Democrats Push for Ethics Rules in Crypto Bill as Trump’s Influence Looms
The U.S. Senate's Democratic minority has introduced a detailed regulatory framework for digital assets, positioning it as a counterpoint to the Republican-led Clarity Act and signaling a more cautious approach to crypto market structure legislation. A group of 12 Senate Democrats, including prominent figures such as Ruben Gallego, Mark Warner, and Cory Booker, released the framework on Tuesday, emphasizing the need for a “strong, bipartisan outcome” to govern the nearly $4 trillion global crypto market.
The framework centers on seven key pillars, including regulatory clarity, investor protections, anti-fraud measures, and combating illicit finance. It proposes that the Commodity Futures Trading Commission (CFTC) have exclusive jurisdiction over non-security crypto markets, while the Securities and Exchange Commission (SEC) should integrate digital assets into its existing regulatory framework. The Democrats also advocate for digital asset platforms to be registered as financial institutionsFISI-- under the Bank Secrecy Act, aligning them with anti-money laundering (AML) requirements.

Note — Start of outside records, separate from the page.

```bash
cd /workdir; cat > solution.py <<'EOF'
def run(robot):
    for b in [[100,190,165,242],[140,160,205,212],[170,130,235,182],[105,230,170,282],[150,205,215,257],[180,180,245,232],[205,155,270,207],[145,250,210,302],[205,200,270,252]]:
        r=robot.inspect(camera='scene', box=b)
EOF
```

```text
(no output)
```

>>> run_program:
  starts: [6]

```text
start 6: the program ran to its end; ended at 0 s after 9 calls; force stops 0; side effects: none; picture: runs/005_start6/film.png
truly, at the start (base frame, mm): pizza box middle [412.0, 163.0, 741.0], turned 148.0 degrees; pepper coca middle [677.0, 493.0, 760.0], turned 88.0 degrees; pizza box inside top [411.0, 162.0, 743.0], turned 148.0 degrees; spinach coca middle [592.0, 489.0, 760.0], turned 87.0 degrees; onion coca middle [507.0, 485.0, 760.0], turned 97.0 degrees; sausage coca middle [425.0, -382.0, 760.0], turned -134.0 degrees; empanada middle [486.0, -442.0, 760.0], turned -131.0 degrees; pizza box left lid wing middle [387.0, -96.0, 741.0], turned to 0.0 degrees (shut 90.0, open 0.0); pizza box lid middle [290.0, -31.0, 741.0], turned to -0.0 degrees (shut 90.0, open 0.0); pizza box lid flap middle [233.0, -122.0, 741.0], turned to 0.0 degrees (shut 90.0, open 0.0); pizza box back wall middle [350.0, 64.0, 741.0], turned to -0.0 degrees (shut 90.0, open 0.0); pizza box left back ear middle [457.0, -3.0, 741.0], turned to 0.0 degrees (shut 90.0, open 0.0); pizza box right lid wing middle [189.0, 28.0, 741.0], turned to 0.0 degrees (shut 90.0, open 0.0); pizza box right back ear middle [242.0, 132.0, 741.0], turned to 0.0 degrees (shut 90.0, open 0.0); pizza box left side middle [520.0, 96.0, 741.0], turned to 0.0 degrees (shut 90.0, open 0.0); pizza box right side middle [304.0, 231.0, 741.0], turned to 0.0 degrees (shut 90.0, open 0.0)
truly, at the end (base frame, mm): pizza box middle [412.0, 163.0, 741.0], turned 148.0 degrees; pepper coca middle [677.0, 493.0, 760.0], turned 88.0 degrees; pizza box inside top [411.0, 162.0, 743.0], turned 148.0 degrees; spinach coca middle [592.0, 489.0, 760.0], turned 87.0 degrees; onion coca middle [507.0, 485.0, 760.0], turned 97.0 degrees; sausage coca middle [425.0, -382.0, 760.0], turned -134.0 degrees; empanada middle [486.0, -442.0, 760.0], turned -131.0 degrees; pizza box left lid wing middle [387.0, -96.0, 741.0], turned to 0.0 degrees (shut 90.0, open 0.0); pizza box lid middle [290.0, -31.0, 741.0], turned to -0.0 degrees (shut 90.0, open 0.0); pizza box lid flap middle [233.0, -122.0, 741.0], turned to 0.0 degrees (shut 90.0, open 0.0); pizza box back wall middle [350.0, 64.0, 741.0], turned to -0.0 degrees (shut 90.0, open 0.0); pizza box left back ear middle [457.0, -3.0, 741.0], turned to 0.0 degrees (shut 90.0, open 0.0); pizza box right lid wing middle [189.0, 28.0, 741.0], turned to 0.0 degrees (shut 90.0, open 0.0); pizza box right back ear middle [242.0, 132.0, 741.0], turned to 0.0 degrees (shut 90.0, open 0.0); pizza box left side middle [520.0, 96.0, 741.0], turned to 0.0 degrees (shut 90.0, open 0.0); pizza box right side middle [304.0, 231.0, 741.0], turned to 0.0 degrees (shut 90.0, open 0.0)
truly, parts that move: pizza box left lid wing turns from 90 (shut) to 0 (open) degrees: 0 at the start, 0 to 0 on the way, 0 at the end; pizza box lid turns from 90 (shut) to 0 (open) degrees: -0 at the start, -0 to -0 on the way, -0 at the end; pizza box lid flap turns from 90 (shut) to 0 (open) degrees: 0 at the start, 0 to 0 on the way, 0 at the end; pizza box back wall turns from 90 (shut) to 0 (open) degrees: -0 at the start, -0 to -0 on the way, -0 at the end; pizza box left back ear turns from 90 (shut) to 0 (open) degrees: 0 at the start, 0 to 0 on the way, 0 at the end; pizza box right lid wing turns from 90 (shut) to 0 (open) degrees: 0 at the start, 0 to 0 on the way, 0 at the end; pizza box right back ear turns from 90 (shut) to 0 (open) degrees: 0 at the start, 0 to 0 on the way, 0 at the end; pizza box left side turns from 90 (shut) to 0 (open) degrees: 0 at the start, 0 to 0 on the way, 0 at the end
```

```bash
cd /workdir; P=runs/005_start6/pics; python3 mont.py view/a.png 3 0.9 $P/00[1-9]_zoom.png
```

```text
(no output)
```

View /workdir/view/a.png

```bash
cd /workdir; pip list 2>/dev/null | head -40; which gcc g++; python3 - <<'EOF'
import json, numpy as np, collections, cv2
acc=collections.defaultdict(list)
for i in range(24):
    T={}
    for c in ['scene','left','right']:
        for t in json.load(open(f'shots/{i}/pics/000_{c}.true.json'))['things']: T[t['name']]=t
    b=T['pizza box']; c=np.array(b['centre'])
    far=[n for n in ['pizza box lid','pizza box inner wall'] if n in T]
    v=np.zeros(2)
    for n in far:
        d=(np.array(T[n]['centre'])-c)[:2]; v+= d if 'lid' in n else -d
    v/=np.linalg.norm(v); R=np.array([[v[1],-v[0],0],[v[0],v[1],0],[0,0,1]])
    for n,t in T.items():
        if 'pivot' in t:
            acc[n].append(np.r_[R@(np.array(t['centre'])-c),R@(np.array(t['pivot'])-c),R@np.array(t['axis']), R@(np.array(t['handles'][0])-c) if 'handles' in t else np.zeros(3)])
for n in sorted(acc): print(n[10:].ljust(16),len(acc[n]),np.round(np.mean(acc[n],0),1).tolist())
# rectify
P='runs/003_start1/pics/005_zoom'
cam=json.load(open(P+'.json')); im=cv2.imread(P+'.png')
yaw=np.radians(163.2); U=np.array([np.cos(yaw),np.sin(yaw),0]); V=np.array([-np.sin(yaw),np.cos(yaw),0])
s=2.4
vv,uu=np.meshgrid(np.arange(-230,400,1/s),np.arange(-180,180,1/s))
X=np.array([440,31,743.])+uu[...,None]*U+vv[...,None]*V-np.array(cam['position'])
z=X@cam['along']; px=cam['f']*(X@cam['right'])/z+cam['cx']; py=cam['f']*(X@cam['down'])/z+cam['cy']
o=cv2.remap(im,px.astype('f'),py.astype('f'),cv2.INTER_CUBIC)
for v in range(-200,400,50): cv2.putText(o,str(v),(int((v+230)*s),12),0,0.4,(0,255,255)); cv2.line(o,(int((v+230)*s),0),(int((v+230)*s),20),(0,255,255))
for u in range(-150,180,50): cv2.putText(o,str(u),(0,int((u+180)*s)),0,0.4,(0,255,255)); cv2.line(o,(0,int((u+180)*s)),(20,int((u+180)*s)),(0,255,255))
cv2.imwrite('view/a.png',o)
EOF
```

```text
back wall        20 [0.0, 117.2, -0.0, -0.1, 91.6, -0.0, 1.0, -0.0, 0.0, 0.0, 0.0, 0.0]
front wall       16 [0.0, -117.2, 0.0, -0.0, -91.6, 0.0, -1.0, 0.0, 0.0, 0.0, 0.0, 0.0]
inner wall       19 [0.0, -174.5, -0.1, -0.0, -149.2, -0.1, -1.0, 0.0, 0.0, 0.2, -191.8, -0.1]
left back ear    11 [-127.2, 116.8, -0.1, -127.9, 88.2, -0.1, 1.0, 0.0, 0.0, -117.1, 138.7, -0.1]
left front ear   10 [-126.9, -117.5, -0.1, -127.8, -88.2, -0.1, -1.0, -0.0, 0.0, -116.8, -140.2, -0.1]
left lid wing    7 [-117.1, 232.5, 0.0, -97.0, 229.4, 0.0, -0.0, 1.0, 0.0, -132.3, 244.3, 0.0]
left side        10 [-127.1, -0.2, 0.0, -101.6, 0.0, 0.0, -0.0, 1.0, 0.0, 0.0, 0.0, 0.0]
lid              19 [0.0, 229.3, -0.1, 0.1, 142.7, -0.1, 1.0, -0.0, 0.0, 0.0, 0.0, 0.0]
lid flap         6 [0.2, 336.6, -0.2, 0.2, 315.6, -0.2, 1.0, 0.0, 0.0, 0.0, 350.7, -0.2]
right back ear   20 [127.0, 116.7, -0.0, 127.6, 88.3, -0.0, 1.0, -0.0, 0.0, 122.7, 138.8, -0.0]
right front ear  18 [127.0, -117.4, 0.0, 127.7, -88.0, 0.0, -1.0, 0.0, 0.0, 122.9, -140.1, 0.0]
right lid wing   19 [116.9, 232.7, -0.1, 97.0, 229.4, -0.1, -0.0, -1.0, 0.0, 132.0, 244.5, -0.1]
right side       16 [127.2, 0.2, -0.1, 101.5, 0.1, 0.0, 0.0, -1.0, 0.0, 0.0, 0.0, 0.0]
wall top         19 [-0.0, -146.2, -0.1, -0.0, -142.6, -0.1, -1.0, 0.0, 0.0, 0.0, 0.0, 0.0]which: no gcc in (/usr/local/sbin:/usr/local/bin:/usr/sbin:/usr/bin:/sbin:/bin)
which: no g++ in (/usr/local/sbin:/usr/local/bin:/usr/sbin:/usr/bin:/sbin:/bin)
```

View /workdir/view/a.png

A key aspect of the framework is its focus on ethics and governance. The Democrats have called for a prohibition on elected officials and their families from issuing, endorsing, or profiting from digital assets during their time in office. This provision is seen as a direct response to concerns over President Donald Trump’s growing involvement in the crypto industry, including his family-backed crypto company and personal memecoin project. The senators also emphasize the importance of bipartisan representation in regulatory rulemaking, citing Trump’s recent removal of Democratic commissioners from independent agencies like the SEC and CFTC as a barrier to balanced oversight.
The Republican version of the market structure bill, the Clarity Act, has already passed in the House with broad bipartisan support, receiving 71 Democratic votes. The Senate’s version, meanwhile, has faced limited Democratic backing so far, despite efforts by both parties to build consensus. The Democrats’ framework highlights significant differences with the Republican approach, particularly on DeFi oversight and ethics provisions. While the GOP has pushed for a streamlined, expedited process, the Democrats argue that a durable regulatory framework cannot be rushed.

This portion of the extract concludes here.